Кирилл не успел ответить.
Винтовочный выстрел раздался в низине, быстро сдвоенный и строенный эхом в лесу, и затем с окраины Репьёвки был открыт недолгий беглый огонь по большаку и по холмам. Чуть в стороне жикнула пуля, дробно пробив себе дорогу через листву.
Никон вскочил, шагнул назад, но остановился, сказал:
– Товарищ комиссар, отойдите за деревце. Так стоять очень на видимости.
Ипат легонько откинул полу шинели, подобрал с травы карты, аккуратно, насколько поддавались обтрёпанные края, сложил колоду и спрятал в нагрудный карман, застегнув его на пуговицу.
– Интересуются определить наши линии, – проговорил он вдруг медлительно, на стариковский лад. – И обманывают опять же, будто ихнее нахождение в селе. А сами вона где!
Он показал отогнутым большим пальцем на лесную опушку.
– Вашим флангом командует сам комроты, – сказал Кирилл, – а моё место за большаком. Мы сегодня должны покончить с бандой.
– Как прикажете, тогда и покончим, – снова ретивым и певучим голосом откликнулся Ипат.
Он проводил Кирилла до лошади и готовно придержал стремя, помогая сесть в седло.
По пути Кирилл встретил Дибича, который вёл группу бойцов, снятую с большака.
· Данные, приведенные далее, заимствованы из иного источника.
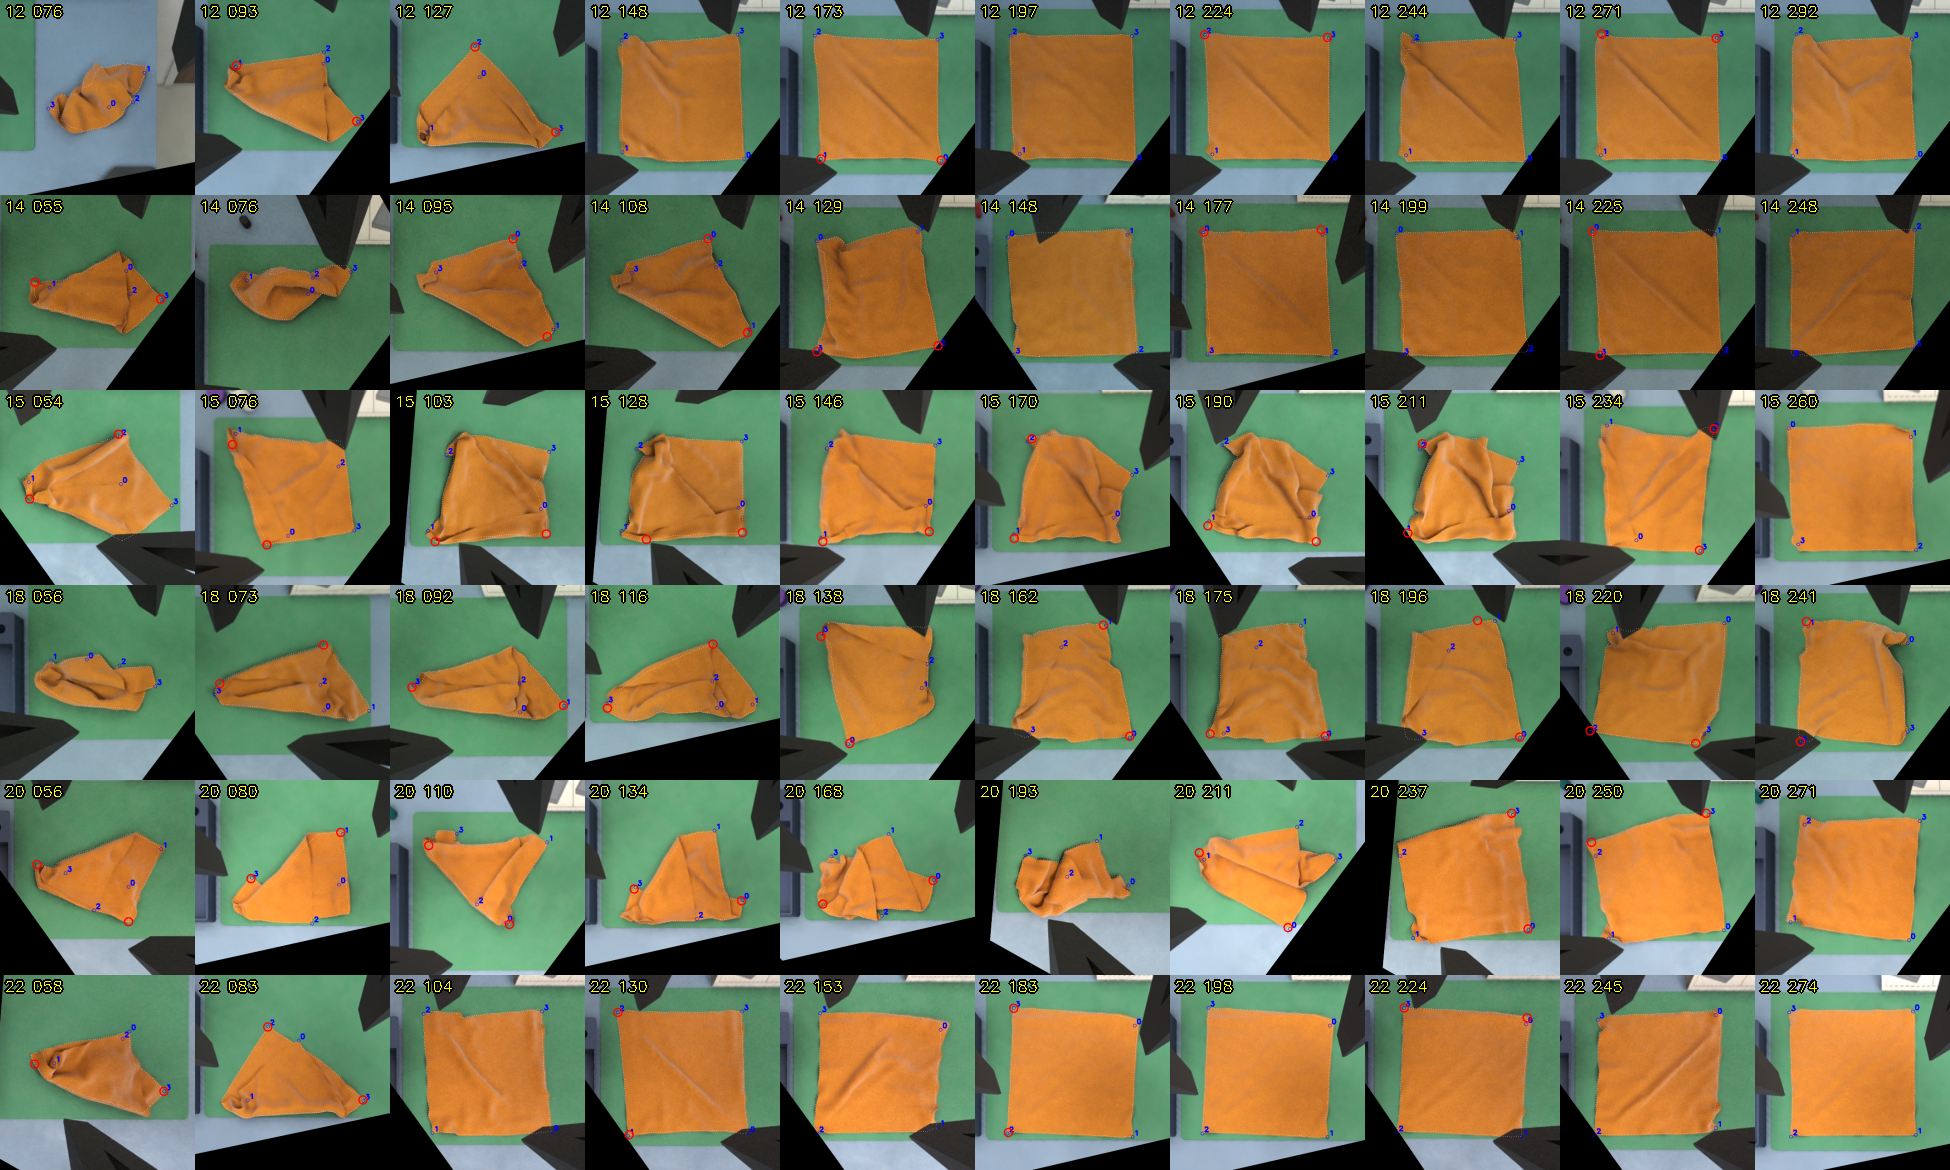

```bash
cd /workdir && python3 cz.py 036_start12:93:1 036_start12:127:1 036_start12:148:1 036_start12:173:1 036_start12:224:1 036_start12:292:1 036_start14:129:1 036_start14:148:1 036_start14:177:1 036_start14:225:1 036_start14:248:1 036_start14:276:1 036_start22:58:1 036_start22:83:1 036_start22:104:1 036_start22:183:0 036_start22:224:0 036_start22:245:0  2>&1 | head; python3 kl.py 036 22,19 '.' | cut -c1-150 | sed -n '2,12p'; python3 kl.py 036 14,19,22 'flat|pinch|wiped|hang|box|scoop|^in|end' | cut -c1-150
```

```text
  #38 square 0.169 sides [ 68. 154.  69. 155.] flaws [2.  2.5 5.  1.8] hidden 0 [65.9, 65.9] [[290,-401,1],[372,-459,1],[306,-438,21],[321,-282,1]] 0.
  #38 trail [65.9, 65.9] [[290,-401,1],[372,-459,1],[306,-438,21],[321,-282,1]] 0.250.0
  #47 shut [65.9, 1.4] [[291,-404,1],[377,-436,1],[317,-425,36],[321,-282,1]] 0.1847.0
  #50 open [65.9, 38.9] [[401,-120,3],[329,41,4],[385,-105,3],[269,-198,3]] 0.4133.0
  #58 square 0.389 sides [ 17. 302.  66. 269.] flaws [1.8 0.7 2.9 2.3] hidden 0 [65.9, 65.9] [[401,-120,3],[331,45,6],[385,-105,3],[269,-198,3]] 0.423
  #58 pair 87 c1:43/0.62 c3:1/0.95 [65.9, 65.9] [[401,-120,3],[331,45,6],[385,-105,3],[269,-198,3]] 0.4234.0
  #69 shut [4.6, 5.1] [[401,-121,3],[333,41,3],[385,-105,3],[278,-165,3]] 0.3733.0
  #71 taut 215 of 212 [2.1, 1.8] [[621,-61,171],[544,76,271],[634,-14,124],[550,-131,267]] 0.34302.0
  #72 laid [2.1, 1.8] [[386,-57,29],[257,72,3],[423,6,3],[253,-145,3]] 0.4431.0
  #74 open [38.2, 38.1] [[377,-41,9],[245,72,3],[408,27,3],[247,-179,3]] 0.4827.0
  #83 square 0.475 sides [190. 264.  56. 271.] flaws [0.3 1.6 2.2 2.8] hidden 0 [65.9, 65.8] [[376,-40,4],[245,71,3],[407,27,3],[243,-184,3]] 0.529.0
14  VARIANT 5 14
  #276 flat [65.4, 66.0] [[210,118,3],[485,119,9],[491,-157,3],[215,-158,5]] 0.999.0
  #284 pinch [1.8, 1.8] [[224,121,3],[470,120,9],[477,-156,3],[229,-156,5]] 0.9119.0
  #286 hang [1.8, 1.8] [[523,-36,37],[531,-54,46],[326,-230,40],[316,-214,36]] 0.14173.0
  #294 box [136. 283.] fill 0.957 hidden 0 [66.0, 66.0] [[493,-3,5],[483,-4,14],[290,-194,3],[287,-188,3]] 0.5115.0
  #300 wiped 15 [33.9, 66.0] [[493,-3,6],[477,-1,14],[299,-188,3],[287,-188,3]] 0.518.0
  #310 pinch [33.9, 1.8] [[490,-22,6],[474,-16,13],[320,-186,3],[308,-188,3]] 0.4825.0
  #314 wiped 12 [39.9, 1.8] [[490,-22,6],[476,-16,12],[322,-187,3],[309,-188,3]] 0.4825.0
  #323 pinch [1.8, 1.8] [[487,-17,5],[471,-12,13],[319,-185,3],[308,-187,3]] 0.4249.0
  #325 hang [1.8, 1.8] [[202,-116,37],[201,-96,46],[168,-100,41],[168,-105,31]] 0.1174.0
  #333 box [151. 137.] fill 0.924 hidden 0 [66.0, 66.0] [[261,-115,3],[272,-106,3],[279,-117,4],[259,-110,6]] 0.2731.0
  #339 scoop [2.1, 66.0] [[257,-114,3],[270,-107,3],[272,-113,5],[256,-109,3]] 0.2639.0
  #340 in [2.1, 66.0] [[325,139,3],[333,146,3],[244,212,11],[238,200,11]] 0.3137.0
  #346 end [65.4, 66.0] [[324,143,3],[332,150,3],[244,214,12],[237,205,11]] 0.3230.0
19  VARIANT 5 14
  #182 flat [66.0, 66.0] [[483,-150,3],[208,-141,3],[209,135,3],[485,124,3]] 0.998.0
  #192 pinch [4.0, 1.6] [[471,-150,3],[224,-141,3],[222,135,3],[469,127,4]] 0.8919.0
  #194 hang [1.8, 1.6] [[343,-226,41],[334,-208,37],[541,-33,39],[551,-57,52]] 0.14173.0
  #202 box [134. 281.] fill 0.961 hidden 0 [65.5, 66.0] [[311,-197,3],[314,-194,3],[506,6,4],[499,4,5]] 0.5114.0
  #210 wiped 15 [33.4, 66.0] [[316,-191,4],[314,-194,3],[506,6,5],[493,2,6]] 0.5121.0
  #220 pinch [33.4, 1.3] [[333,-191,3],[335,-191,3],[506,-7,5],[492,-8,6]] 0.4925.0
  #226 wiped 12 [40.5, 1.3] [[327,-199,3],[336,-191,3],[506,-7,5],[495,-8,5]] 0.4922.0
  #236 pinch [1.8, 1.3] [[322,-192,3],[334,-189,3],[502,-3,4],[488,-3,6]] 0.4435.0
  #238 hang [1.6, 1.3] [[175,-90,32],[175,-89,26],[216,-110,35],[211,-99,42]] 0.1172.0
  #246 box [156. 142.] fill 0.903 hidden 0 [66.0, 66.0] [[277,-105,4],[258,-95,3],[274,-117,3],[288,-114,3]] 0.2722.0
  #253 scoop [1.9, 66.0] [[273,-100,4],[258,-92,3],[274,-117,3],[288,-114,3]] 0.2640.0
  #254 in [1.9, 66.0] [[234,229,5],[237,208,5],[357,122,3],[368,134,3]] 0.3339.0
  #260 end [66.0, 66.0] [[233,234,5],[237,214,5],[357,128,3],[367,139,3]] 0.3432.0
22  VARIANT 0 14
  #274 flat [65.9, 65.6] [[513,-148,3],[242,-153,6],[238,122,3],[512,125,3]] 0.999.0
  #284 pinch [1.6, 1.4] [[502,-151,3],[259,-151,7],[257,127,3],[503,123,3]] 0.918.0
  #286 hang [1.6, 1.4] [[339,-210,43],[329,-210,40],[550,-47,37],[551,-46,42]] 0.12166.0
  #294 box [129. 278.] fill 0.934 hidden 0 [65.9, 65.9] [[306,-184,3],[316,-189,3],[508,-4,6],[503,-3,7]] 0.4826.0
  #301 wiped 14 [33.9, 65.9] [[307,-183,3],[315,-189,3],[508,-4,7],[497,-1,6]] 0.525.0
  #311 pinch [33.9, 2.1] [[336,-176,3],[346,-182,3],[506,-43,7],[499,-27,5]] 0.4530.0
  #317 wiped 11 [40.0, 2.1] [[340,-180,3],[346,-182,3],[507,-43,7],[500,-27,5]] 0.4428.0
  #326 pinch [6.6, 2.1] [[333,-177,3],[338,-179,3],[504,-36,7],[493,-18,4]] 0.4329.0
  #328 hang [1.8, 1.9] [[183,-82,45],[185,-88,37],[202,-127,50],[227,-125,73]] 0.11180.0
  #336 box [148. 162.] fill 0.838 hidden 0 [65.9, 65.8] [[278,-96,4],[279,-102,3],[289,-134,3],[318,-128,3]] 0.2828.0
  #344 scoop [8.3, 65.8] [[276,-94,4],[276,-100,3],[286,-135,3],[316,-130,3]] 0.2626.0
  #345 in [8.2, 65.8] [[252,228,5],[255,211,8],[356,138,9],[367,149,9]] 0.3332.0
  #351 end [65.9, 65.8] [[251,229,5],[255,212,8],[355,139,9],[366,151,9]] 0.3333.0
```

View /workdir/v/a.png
Дибич был весел и крикнул издали:
– Нервничает неприятель-то! Не терпит больше молчания. Мы заговорим!
Остановившись на минуту, Кирилл и Дибич сверили свои часы, потом командир подал руку открытой ладонью вверх, комиссар громко ударил по ней, и, улыбаясь друг другу, они разъехались.
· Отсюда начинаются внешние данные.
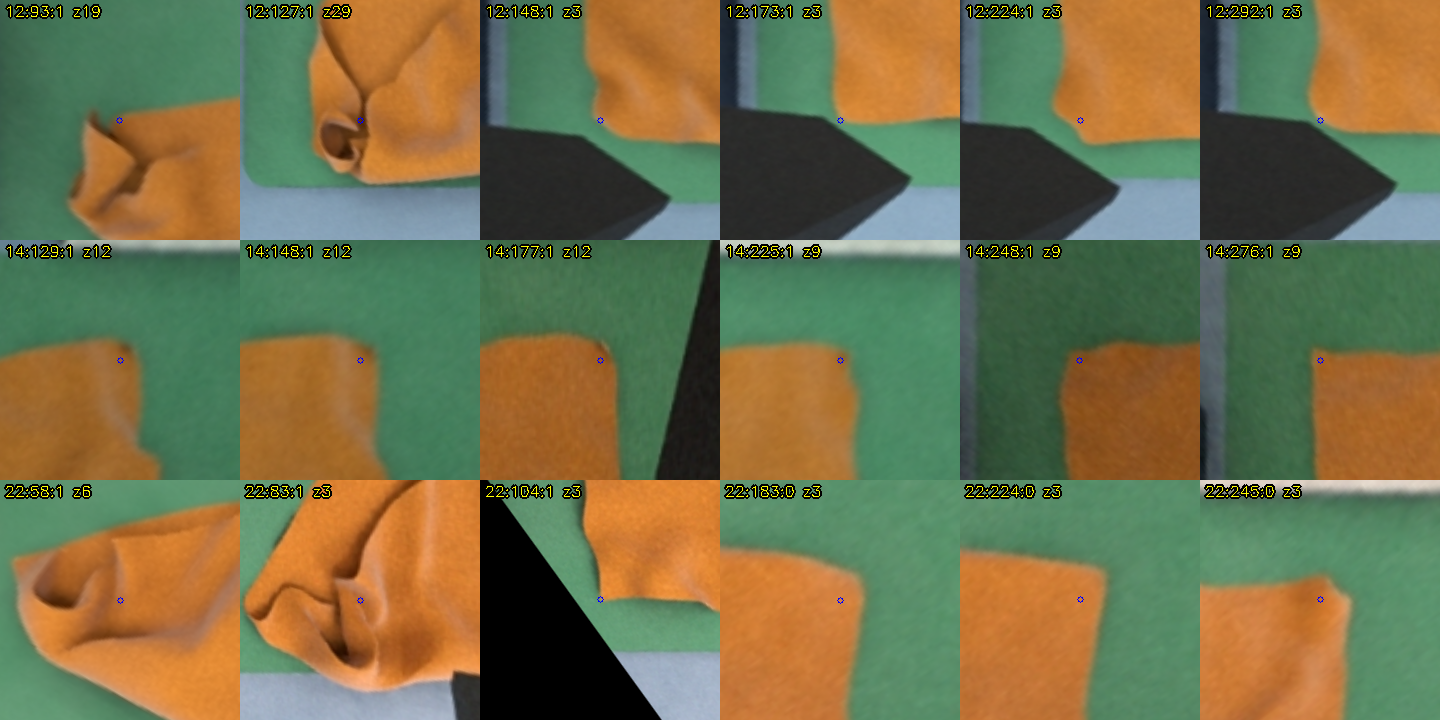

Ещё ночью натянуло серых туч, они слились в завесу и осели, стало накрапывать. Безветренный, обкладной дождь, – из конца в конец горизонта – тонкий, как туман, внёс в окрестность новые особенности, она начала на глазах меняться. Сразу посвежело, бойцы, лёжа под насыпью шоссе, принялись раскатывать шинели, чтобы укрыться от дождя.